Pykonsult, LLC, New Fairfield, CT, USA.
Sex Med Rev. 2021 Apr;9(2):186-193. doi: 10.1016/j.sxmr.2020.12.001. Epub 2021 Jan 27.
In 2000, the FDA began issuing advice about treatments for hypoactive sexual desire disorder (HSDD) in women. How its recommendations have evolved has not been reviewed. Its consistent preference for self-rating by patients over evaluation by an examining clinician has not been addressed.
Recount the changes in FDA's proposals about patient-reported outcomes and diagnostics. Compare the value of patient-reported measures and clinical interviews.

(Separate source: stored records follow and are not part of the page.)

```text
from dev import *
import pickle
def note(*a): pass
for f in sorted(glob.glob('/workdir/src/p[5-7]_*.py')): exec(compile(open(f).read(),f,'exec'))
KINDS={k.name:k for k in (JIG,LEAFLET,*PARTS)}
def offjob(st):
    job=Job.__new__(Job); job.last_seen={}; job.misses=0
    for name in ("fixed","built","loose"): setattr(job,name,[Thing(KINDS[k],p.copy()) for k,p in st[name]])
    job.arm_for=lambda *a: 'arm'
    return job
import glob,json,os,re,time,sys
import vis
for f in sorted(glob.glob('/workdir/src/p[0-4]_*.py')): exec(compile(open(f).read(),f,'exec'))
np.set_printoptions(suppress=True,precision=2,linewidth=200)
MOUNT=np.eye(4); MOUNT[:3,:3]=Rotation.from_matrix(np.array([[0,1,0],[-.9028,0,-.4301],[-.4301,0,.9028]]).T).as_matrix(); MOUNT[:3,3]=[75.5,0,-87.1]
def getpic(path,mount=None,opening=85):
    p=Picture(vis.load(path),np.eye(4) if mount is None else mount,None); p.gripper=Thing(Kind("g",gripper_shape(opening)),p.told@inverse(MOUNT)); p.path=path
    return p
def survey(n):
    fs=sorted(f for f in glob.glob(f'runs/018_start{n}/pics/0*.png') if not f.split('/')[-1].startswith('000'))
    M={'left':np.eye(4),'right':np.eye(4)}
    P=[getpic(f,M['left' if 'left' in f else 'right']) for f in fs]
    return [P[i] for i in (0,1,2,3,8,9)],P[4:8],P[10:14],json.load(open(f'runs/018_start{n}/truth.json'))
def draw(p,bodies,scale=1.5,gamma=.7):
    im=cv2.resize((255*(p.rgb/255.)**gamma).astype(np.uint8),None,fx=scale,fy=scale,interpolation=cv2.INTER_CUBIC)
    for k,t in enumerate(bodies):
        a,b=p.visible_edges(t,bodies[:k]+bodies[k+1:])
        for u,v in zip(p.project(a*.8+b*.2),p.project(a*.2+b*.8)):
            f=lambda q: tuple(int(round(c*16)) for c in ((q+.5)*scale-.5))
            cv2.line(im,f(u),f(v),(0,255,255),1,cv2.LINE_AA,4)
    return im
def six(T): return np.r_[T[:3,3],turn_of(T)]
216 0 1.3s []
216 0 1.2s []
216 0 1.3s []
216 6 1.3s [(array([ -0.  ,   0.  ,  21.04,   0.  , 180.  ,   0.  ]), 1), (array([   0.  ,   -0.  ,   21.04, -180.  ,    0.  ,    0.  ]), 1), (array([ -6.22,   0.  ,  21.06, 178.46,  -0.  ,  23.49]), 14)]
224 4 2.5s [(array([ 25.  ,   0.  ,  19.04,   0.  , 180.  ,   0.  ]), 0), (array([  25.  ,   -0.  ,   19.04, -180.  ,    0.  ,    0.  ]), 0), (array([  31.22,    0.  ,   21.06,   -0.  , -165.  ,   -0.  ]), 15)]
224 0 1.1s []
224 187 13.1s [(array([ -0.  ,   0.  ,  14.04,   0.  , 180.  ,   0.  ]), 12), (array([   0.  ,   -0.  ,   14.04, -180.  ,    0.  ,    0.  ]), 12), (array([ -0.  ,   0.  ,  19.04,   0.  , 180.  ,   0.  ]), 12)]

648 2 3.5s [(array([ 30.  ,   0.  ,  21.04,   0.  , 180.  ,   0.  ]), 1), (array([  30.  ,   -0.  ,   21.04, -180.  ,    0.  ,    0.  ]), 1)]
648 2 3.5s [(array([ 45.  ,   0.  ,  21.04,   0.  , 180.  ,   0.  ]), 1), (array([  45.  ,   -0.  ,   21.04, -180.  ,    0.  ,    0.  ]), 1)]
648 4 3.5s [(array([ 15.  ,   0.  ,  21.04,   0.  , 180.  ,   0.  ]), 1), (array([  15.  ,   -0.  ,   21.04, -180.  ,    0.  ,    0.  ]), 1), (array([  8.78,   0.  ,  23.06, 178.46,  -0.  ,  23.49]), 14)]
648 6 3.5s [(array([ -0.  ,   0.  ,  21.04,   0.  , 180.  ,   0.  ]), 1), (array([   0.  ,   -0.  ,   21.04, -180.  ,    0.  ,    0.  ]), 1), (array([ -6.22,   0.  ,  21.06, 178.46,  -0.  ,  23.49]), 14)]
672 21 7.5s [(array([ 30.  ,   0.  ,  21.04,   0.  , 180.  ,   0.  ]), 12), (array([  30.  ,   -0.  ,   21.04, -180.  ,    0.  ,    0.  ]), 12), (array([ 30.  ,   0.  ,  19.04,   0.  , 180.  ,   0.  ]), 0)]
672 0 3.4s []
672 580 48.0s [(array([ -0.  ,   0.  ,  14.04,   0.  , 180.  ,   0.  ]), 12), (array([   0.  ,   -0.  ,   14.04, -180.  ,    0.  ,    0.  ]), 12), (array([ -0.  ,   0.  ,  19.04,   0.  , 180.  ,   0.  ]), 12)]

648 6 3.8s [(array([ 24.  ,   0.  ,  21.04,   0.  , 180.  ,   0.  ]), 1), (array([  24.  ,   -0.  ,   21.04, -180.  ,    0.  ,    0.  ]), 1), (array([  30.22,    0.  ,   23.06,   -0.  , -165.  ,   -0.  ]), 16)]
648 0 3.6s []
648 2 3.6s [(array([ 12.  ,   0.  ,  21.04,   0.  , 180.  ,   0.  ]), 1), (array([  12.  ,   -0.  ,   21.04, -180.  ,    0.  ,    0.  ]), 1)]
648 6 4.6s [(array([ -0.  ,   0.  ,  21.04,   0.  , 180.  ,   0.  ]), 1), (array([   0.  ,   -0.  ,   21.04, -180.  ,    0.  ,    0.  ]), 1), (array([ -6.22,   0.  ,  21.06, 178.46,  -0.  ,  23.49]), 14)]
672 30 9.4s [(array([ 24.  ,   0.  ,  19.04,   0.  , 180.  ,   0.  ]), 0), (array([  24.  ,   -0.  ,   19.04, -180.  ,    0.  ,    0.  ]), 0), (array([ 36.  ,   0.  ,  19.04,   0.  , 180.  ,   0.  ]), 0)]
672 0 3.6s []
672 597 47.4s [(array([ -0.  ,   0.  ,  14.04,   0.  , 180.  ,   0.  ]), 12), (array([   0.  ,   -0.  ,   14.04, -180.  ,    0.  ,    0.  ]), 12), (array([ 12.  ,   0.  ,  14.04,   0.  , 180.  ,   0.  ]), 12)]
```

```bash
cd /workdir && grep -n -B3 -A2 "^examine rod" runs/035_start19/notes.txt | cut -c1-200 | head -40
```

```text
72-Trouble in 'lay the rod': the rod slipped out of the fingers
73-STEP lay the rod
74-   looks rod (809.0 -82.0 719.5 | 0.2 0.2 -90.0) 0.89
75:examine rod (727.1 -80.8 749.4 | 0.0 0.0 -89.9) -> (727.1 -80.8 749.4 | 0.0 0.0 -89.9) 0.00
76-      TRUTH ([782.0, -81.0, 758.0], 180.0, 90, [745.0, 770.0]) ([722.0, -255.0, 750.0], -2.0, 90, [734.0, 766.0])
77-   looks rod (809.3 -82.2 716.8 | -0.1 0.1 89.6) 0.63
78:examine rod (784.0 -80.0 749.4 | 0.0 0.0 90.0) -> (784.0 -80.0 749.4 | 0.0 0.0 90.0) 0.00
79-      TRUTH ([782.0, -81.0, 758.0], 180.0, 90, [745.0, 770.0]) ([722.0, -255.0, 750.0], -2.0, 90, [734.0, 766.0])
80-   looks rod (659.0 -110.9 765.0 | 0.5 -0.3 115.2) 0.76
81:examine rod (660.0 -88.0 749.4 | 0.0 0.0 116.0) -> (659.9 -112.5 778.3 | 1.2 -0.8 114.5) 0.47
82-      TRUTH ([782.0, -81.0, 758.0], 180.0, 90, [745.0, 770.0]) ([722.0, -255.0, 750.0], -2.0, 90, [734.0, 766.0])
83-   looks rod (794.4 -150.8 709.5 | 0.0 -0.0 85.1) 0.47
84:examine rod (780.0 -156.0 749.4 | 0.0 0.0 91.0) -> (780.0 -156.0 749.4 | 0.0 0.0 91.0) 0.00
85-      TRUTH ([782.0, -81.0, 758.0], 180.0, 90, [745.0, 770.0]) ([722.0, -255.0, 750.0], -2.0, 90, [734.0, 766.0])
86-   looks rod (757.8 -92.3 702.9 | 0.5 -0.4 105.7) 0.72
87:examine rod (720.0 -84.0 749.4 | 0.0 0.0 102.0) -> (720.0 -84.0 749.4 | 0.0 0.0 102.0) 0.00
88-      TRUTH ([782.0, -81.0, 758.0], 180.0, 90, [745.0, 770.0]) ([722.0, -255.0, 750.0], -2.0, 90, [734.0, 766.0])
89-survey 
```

Historical review is based on draft guidances, publications, meetings, and prescribing information.
The FDA has avoided clinician input into diagnosis and evaluation of the severity of HSDD in women. It abandoned its initial (2000) insistence on counts of satisfying sexual events to define efficacy in favor of symptom-related scales to evaluate desire and distress with daily self-ratings. By 2015, the FDA accepted the self-rated Female Sexual Function Index-Desire Domain (FSFI-D) to measure desire and the most relevant item of the Female Sexual Distress Scale-Revised (FSDS-R) to measure distress; retrospection for both is one month. The FDA rejected the one clinician-rated broad measure of HSDD, the Sexual Interest and Desire Inventory (SIDI-F), although well-validated and treatment-sensitive. Since 2005, the FDA has accepted the Decreased Sexual Desire Screener (DSDS) to diagnose HSDD by non-expert clinicians using self-ratings and exploring them in more depth in a clinical interview.
FDA's decisions on how to measure HSDD in women may have stabilized on accepting 2 co-primary measures: the FSFI-D and the FSDS-R item on bother about low desire, and on accepting the DSDS for diagnosis. FDA's rejection of clinician ratings of severity through interviews in clinical trials seems unsound because interviews can give broader assessments than (brief) self-ratings, although the agency's logic was to avoid diagnostic controversies and help avoid overcommercialization. Semistructured clinical interviews for diagnosis (DSDS) and severity-rating (SIDI-F) are well validated and are recommended for clinical practice. Pyke RE. FDA Decisions on Measures of Hypoactive Sexual Desire Disorder in Women: A History, With Grounds to Consider Clinical Judgment. Sex Med Rev 2021;9:186-193.
2000 年,FDA 开始发布有关女性性欲减退障碍(HSDD)治疗的建议。其建议如何演变尚未得到审查。它一直倾向于让患者自我评估,而不是让检查医生评估,这一点也没有得到解决。
描述 FDA 关于患者报告结果和诊断的建议的变化。比较患者报告的测量值和临床访谈的价值。
历史回顾基于草案指南、出版物、会议和处方信息。
FDA 避免了临床医生对女性 HSDD 的诊断和严重程度的评估。它放弃了最初(2000 年)坚持以令人满意的性事件次数来定义疗效的做法,转而采用与症状相关的量表,以每日自我评估来评估欲望和困扰。到 2015 年,FDA 接受了自我评估的女性性功能指数-欲望域(FSFI-D)来衡量欲望,以及女性性困扰量表修订版(FSDS-R)中最相关的项目来衡量困扰;两者的回顾期均为一个月。FDA 拒绝了一种由单一医生评估的广泛的 HSDD 测量方法,即性兴趣和欲望量表(SIDI-F),尽管它是经过良好验证和治疗敏感的。自 2005 年以来,FDA 接受了非专家临床医生使用自我评估和更深入的临床访谈来诊断 HSDD 的性欲减退筛查器(DSDS)。
FDA 决定如何衡量女性 HSDD 的方法可能已经稳定,接受了 2 个主要指标:FSFI-D 和 FSDS-R 中对低欲望的困扰项目,以及接受 DSDS 进行诊断。FDA 在临床试验中拒绝接受访谈对严重程度的临床医生评估似乎不合理,因为访谈可以提供比(简短)自我评估更广泛的评估,尽管该机构的逻辑是避免诊断争议,并帮助避免过度商业化。用于诊断(DSDS)和严重程度评估(SIDI-F)的半结构化临床访谈经过了充分验证,建议在临床实践中使用。